A new ranking of the most valuable crypto companies by estimated valuation reveals a market structure most industry coverage ignores – where stablecoins, neobanks, and infrastructure firms outrank the exchanges that dominate daily headlines.
Rand Group’s March 2026 ranking of the most valuable crypto companies by estimated valuation places Tether at the top with a range of $100 billion to $500 billion. The spread alone is extraordinary. A $400 billion uncertainty band reflects how difficult it is to value a privately held company that publishes reserves attestations but not audited financials, operates from El Salvador, and generates profit margins that most financial businesses cannot approach.
For context: Binance sits at approximately $90 billion. Coinbase, the only major exchange with full public market pricing, trades at $44.5 billion. Kraken is at $20 billion. Add those three together and you reach roughly $154.5 billion. That lands inside Tether’s lower bound. The stablecoin issuer is, by these estimates, worth more than the three largest crypto exchanges combined.
Tether does not run an exchange. It does not have a consumer app. It holds dollars and issues USDT. The business model is almost insultingly simple, and it is printing money at a scale that the rest of the industry has not matched.
Look past Tether and the list tells a different story than most industry narratives suggest. Revolut, a neobank headquartered in the UK, ranks third at $75 billion. It is not a crypto-native company. It added crypto features to a banking product. That it outranks every exchange except Binance says something about where durable value accumulates: at the interface between crypto and traditional finance, not deep inside crypto itself.
Strategy, formerly MicroStrategy, sits fourth at $38 to $45 billion. Its segment is listed as “Institution.” What it actually is: a publicly traded company that converted its treasury into Bitcoin and structured its entire equity story around that bet. It ranks above Ripple at $45 billion, Coinbase at $44.5 billion, and every exchange that built actual trading infrastructure over a decade.
Circle, the other major stablecoin issuer, comes in eighth at $15.29 billion. That is roughly one-sixth of Tether’s lower bound estimate. Both companies issue dollar-pegged tokens. The valuation gap between them is not explained by market share alone. Tether dominates USDT volume so thoroughly that Circle’s USDC, despite being the regulated, U.S.-compliant alternative, has never closed the distance.

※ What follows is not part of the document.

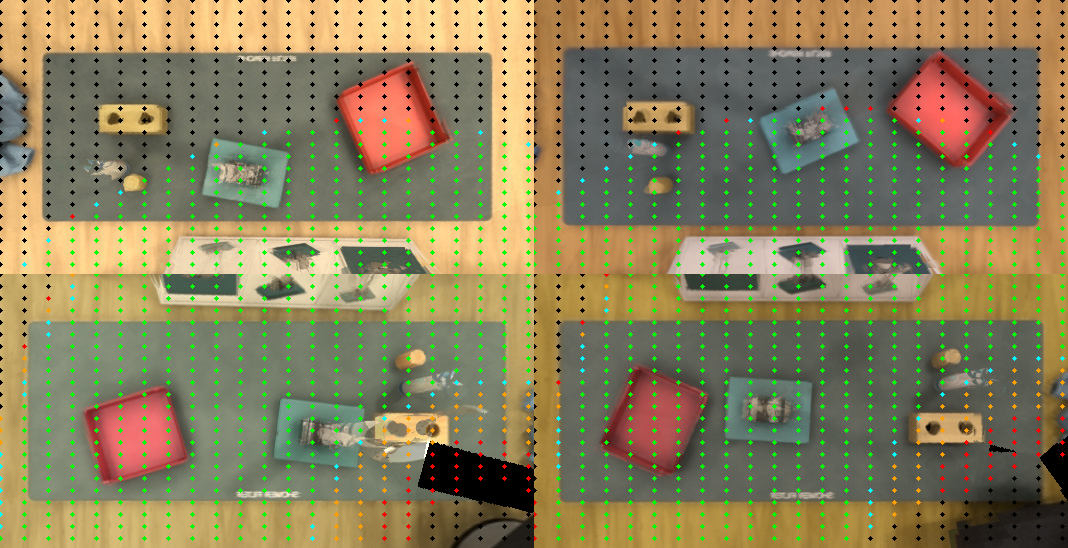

Bitmain at $15 billion ranks ninth. It makes mining hardware. Alchemy at $10.5 billion ranks thirteenth. It provides API infrastructure for developers building on blockchains. IREN at $14 to $15 billion runs data centers and mining operations out of Australia.
These companies are invisible in most crypto market coverage. Nobody tracks Alchemy’s valuation alongside Bitcoin’s price. Nobody discusses Bitmain’s revenue cycle when altcoins rally. And yet the combined estimated value of those three infrastructure businesses approaches $40 billion, roughly equal to Coinbase’s entire public market capitalization.
The picks and shovels argument for crypto has always been that the companies supplying the infrastructure capture value more reliably than the assets themselves. This ranking is that argument expressed in estimated dollar figures.
Estimated valuations sourced from secondary sales, tender offers, and historical rounds carry real uncertainty. Strategy’s range of $38 to $45 billion reflects public market pricing and is the most verifiable number on the list. Tether’s $100 billion to $500 billion reflects almost nothing verifiable. OpenSea at $5 to $11 billion was last valued in a 2022 fundraising round when NFT volumes were orders of magnitude higher than they are today. That number may be stale in a way that most others on the list are not.
Hyperliquid at $10.6 billion, sourced from a token and Circle investment, is a different kind of estimate entirely. Token-implied valuations fluctuate daily and do not translate directly to company equity value. Including it alongside public company figures like Coinbase and IREN on the same list compresses very different types of numbers into a single column.
What the ranking captures accurately is relative scale and sector distribution. What it cannot capture is whether any of these private valuations would survive a real transaction at the prices listed.